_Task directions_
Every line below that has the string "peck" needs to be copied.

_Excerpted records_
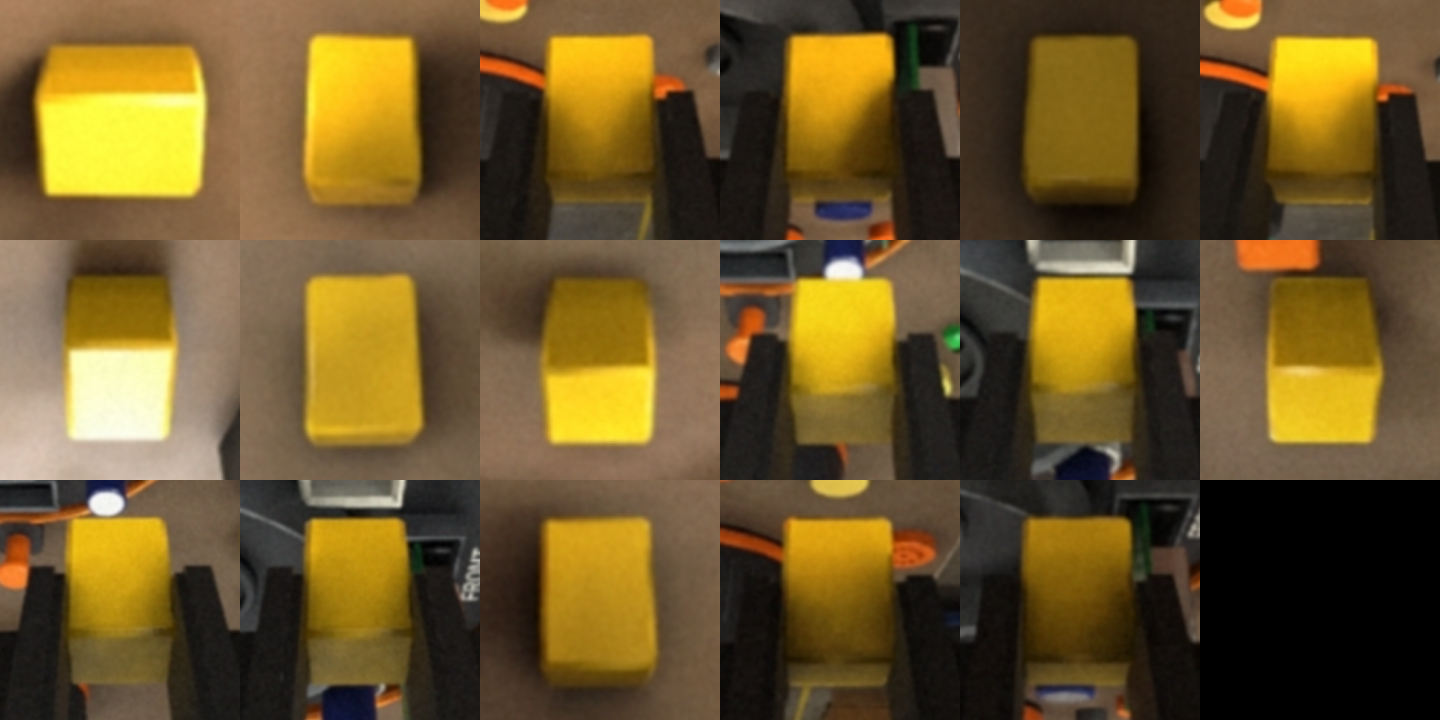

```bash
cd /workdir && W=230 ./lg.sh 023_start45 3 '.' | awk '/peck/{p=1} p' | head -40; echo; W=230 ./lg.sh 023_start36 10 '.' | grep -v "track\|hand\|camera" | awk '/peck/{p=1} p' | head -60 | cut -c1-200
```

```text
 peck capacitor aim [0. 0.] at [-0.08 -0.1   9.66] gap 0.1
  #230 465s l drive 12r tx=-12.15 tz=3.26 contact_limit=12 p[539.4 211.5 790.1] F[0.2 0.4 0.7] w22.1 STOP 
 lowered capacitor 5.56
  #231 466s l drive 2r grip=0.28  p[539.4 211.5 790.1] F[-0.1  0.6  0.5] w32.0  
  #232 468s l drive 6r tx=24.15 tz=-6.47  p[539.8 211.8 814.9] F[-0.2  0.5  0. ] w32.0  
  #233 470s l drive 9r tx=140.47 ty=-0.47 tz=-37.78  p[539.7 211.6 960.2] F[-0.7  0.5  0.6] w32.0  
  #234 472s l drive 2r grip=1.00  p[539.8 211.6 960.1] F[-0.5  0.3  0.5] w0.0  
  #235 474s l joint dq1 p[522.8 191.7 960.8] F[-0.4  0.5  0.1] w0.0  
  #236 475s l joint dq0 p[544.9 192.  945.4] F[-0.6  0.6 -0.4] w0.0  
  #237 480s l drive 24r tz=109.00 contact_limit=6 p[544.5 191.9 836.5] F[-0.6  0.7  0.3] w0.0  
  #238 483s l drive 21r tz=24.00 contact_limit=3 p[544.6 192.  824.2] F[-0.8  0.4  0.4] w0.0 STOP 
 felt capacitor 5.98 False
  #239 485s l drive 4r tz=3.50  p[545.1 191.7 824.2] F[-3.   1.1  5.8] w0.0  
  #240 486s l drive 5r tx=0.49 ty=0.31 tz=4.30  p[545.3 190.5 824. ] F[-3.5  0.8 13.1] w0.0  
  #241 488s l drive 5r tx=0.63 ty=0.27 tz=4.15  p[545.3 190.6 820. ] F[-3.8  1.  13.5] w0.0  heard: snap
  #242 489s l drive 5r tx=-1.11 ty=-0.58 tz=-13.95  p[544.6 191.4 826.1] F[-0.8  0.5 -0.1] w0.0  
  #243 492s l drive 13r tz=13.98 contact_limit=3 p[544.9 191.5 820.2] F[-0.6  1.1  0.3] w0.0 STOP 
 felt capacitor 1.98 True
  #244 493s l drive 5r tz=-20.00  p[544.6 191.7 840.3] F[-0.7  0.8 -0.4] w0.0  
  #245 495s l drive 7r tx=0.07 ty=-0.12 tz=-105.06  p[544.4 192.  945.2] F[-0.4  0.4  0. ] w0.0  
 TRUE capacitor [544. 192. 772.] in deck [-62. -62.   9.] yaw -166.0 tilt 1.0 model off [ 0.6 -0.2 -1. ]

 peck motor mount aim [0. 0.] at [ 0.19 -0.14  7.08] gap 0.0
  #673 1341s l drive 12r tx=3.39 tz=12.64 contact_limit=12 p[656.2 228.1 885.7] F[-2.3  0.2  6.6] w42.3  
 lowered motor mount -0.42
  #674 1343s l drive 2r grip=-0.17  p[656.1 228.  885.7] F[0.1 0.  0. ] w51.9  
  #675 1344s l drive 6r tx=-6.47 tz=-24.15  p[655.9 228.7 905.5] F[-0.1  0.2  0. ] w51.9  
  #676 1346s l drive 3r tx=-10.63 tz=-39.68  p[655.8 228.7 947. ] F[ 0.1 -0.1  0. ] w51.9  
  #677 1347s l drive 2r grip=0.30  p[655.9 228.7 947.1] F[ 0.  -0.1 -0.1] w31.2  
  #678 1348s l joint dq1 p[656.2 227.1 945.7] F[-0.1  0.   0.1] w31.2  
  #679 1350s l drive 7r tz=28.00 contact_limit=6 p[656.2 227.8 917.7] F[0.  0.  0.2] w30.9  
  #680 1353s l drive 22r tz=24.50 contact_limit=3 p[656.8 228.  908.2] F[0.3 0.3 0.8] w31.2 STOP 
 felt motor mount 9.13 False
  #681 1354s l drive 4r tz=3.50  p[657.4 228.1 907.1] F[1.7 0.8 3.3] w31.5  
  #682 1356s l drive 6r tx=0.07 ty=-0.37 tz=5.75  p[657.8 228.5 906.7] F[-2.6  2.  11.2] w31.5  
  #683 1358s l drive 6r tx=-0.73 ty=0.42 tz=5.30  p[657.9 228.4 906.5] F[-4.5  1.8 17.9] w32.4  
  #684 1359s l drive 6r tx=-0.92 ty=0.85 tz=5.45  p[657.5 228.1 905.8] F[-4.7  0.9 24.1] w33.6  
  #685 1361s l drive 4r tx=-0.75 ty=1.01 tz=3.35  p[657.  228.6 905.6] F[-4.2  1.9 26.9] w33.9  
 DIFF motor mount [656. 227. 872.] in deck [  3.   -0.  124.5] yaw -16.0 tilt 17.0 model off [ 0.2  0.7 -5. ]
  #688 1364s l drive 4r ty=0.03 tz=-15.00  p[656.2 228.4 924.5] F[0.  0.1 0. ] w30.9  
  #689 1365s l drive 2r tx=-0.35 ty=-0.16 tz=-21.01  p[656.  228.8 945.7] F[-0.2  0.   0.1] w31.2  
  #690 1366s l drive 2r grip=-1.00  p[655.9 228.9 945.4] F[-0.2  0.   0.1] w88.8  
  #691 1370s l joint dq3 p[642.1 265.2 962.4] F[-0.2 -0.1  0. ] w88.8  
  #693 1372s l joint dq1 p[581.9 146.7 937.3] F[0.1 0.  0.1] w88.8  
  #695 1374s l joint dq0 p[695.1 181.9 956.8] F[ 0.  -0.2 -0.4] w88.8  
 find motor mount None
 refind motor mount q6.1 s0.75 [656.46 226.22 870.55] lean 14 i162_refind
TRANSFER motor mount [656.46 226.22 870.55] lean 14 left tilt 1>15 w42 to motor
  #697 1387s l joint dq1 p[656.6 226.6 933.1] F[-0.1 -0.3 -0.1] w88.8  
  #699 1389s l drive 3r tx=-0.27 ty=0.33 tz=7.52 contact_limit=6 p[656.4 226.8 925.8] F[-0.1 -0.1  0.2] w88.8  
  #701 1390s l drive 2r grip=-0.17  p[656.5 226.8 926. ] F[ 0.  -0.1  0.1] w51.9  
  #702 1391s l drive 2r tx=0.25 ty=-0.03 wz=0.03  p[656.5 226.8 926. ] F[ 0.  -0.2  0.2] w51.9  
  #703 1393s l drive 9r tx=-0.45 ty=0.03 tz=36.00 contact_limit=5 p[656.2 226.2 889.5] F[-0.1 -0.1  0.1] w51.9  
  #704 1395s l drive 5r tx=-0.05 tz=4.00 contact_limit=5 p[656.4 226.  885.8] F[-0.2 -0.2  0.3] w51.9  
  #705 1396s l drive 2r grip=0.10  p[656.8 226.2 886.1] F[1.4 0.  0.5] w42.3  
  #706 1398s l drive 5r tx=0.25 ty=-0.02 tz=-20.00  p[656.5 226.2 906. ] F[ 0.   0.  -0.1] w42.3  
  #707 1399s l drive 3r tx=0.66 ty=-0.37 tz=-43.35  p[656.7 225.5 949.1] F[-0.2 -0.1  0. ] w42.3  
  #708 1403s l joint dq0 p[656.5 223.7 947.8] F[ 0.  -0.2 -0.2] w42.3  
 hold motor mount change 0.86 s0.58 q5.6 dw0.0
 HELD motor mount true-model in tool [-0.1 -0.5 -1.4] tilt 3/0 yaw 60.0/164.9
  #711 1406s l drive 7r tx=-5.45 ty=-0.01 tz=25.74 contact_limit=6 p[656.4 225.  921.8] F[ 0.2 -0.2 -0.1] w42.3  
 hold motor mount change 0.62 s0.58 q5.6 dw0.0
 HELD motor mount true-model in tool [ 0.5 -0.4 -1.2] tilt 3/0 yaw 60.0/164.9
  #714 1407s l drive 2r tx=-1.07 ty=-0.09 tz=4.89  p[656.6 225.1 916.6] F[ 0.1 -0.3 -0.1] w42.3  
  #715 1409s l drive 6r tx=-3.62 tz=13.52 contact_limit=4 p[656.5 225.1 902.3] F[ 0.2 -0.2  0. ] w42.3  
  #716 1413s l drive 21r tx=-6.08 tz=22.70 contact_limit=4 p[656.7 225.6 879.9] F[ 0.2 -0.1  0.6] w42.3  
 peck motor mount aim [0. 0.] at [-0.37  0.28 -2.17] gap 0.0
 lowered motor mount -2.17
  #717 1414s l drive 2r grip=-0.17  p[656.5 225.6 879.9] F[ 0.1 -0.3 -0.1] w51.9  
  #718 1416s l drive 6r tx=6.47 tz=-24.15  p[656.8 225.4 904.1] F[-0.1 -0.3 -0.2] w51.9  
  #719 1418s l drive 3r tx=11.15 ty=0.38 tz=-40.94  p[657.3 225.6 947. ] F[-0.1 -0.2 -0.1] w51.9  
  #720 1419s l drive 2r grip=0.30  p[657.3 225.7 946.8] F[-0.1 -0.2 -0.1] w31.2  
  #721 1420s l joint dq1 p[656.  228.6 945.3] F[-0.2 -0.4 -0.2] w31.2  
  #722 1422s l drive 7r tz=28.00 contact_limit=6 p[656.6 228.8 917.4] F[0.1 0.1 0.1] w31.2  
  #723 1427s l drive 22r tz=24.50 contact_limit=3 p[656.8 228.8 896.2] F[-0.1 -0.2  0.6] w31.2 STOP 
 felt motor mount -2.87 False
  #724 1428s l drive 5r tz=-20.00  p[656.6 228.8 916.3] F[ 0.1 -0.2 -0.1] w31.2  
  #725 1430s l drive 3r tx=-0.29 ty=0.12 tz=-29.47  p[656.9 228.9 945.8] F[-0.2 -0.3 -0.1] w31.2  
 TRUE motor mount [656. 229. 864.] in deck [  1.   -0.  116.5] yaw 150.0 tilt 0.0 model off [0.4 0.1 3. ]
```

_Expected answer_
cd /workdir && W=230 ./lg.sh 023_start45 3 '.' | awk '/peck/{p=1} p' | head -40; echo; W=230 ./lg.sh 023_start36 10 '.' | grep -v "track\|hand\|camera" | awk '/peck/{p=1} p' | head -60 | cut -c1-200
 peck capacitor aim [0. 0.] at [-0.08 -0.1   9.66] gap 0.1
 peck motor mount aim [0. 0.] at [ 0.19 -0.14  7.08] gap 0.0
 peck motor mount aim [0. 0.] at [-0.37  0.28 -2.17] gap 0.0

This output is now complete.